If Aristotle’s beautiful object is that which has the ideal structure
and the form of totality, then ugliness, as Mark Cousins argue, may be
construed as that which:

“prevents a work’s completion, or deforms a totality – whatever
resists the whole. An ugly attribute of a work is one that is
excessively individual. It is not just that monsters and characters
from low life belong to a class of objects which are deemed ugly; it
is that they are too strongly individual, are too much themselves. As
such, they resist the subordination of elements of the object to the
ideal configuration of a totality. The ugly object belongs to a world
of ineluctable individuality, contingency and resistance to the

It is perhaps in this way, that in the final banquet, as each of the
protagonists took turns to perform a ritual that made them beautiful,
they remained resolutely ugly, irreducibly unique, for it was a beauty
that embraced in its shadows the patina of private, subjective meaning
even as it transformed the rest of us. This is not contradictory for
as Cousin proposes, ugliness is not the negation of beauty; they are
of different registers.

I titled this talk, In Praise of Ugly, riffing off Junichiro
Tanizaki’s In Praise of Shadows. There, Tanizaki praises the power of
shadows in a time when electric lights became the norm of Japanese
modernization. He argues that Western obsession with light and clarity
could not accommodate the subtlety of subdued Japanese aesthetics.
Under the glare of electric lights, gold becomes shiny and gaudy. It
is only in the shadows that one may perceive the gleam of low sheen
materials. It is not coincidental then that characterizations of
beauty, divinity, intellect (theory) has been aligned with light,
while ugliness, mortality, theatre has been aligned with shadows. But
I am not interested in enforcing these false dichotomies. Tanizaki’s
work interests me because he formulated a beauty that thrives in the
shadows, a more gentle beauty that is deeply human.

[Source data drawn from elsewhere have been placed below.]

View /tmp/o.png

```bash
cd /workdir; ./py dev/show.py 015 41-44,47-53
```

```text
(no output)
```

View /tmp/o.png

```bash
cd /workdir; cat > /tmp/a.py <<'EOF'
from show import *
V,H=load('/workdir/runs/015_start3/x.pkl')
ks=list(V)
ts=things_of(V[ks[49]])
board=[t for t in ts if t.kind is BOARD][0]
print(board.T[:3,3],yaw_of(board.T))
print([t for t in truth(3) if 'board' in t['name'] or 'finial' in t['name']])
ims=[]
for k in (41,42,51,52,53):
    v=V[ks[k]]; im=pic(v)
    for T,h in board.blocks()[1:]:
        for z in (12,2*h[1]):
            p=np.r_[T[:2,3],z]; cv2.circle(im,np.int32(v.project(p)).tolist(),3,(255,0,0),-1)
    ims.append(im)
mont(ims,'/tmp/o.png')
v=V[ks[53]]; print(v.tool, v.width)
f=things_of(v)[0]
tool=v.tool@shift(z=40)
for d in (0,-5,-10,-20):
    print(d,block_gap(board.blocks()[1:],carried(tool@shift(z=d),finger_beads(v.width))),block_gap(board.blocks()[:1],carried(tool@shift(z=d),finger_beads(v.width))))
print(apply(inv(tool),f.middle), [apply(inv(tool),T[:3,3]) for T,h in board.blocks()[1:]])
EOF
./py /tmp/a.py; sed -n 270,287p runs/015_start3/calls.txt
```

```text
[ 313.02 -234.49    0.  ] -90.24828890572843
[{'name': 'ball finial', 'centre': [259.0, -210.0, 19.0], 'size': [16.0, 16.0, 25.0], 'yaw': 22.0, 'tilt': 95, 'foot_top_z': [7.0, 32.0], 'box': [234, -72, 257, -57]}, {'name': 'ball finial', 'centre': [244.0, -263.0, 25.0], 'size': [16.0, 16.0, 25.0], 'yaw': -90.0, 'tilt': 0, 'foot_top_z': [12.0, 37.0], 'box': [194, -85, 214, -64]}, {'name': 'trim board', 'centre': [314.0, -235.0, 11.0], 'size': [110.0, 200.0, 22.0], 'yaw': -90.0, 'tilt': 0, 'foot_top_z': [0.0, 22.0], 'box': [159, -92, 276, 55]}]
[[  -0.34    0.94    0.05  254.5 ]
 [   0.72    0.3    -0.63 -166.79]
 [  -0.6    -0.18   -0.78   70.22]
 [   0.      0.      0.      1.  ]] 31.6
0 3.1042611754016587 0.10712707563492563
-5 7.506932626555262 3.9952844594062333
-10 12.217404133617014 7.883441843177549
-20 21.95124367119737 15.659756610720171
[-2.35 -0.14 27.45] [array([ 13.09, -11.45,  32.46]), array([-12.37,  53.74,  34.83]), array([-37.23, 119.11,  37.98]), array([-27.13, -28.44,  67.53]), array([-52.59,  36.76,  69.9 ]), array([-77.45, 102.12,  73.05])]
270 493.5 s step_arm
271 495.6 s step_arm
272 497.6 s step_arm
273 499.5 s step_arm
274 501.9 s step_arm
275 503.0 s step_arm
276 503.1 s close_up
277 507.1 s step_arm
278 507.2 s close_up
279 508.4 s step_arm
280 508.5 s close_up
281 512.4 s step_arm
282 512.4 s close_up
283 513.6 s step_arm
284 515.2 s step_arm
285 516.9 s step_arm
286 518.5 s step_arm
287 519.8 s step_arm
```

For a segment of my ritual, I performed an excerpt from the Noh play
Semimaru. In it I play Sakagami, a princess who is also a madwoman
exiled from Kyoto. She wanders about reminiscing about Kyoto. Sakagami
exclaims that though she may be crazed, her heart is pure as the
Kiyotaki River, but at one point she peers into a well and recoils at
her own reflection, “a picture of madness.” It is curious then why I
should invoke the abject figure of Sakagami in a ritual that should
make me beautiful. Zeami, the father of Noh, wrote about the aesthetic
of the Hana, or the flower, in performance. A Noh actor must always
strive to express the hana, the flower, the grace of each character.
Even the character of an old man has his own flower, but it is the
flower which blooms from a dead branch, and a demon has a flower that
blooms from a rock. Likewise, Sakagami may be a madwoman, but she
should also carry with her the nobility of a princess. A madwoman too
has her own blossom, even if it is that of a scattering cherry

What I am hoping to advocate then is that perhaps we could aspire to a
new kind of beauty, a more gentle, fragile beauty that only emerges in
the shadows of ugliness, and perhaps also a gentler, more humane
theory may only be perceptible in the blossoms of theatre.